Partners in crime at the Festival of Chichester
Crime authors Pauline Rowson, Peter Lovesey and Simon Brett |
Owing to the Covid-19 crisis, events and talks are postponed so I'm
continuing my theme of looking back on my talks to some wonderful
audiences, in conjunction with some great writers. Here is a very
lively event in which I participated with fellow crime authors, Simon
Brett and Peter Lovesey.
On 8 July 2013 it fell to me to grill my fellow crime writers
Peter Lovesey and Simon Brett at an event entitled "Under Interrogation"
held at Chichester Library as part of the celebration for the Festival
of Chichester.
The three of us gave the capacity audience of fifty-five a flavour of how we research, plot and write our crime novels.

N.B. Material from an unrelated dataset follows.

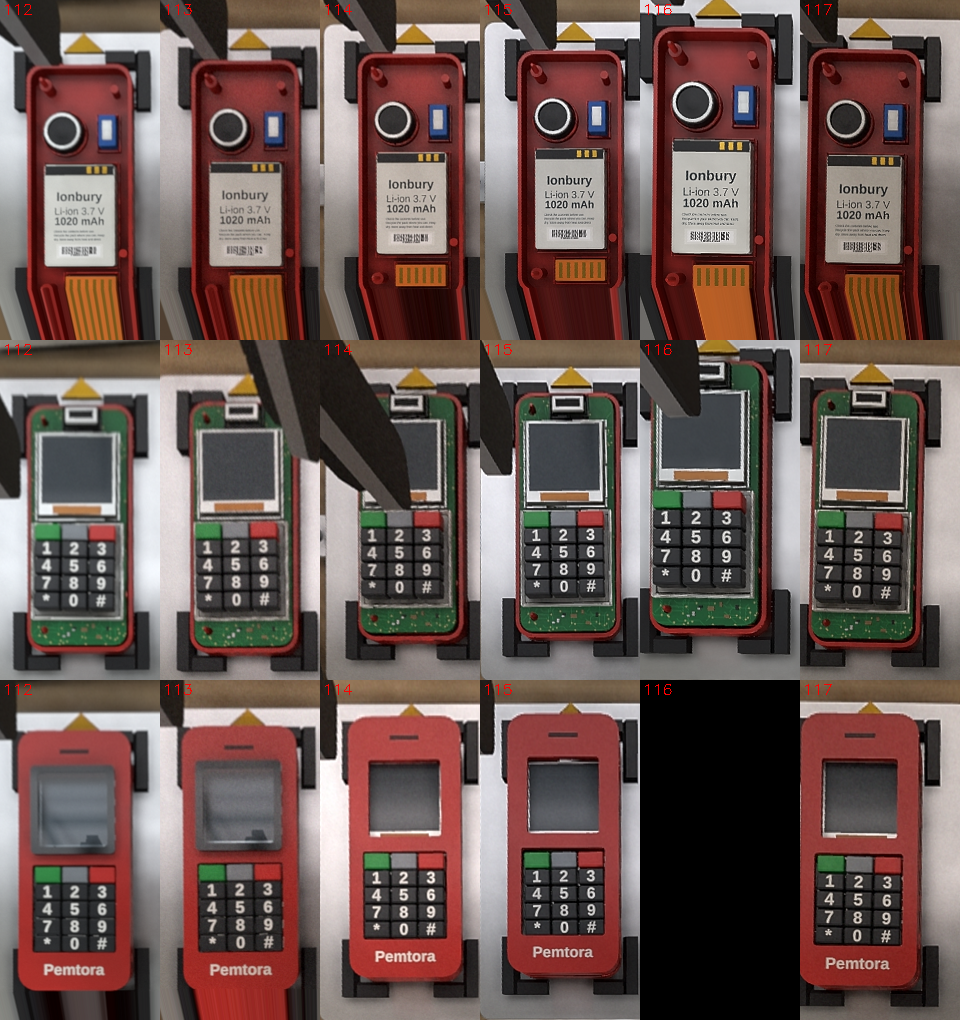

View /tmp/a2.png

Peter Lovesey and I talked about our detectives and how they
differed. My DI Andy Horton is fit and fearless, a real action man, a
maverick cop who doesn't conform and who is always on the outside,
despite his desire to belong. While Peter's detective, Peter Diamond, is
older and more set in his ways, a 'dinosaur' as Peter Lovesey described
him who doesn't embrace technology. Simon Brett told the audience why
he chose instead to feature amateur sleuths in his novels. His reason
being he says he knows nothing about police procedure.
Pauline Rowson and Peter Lovesey |
The panel and audience at Chichester Library |
Crime author Pauline Rowson talks about her mystery novels |
We also discussed locations for our crime novels. The Inspector Andy Horton series is set in Portsmouth, the Solent and the Isle of Wight, an area I know well and where I live which is a great help when researching. Portsmouth is also a vibrant waterfront city with great contrasts, rich and poor, historic and contemporary and its urban landscape contrasts sharply with the rural one of the Isle of Wight five miles across the Solent. The sea almost takes on the role of a character in the Horton series.
Peter Lovesey sets his Diamond series in Bath where he once lived, so he knows it well and Simon Brett has chosen to set his novels in fictitious Fethering which is somewhere in West Sussex.
We discussed many aspects of crime writing and the audience asked us questions. This was followed by a book signing.
It
was a highly enjoyable evening. My thanks to Chichester Library for
organising it and to the audience who gave up the opportunity to spend a
glorious summer evening to listen to us.
Hope that talks might resume in 2021!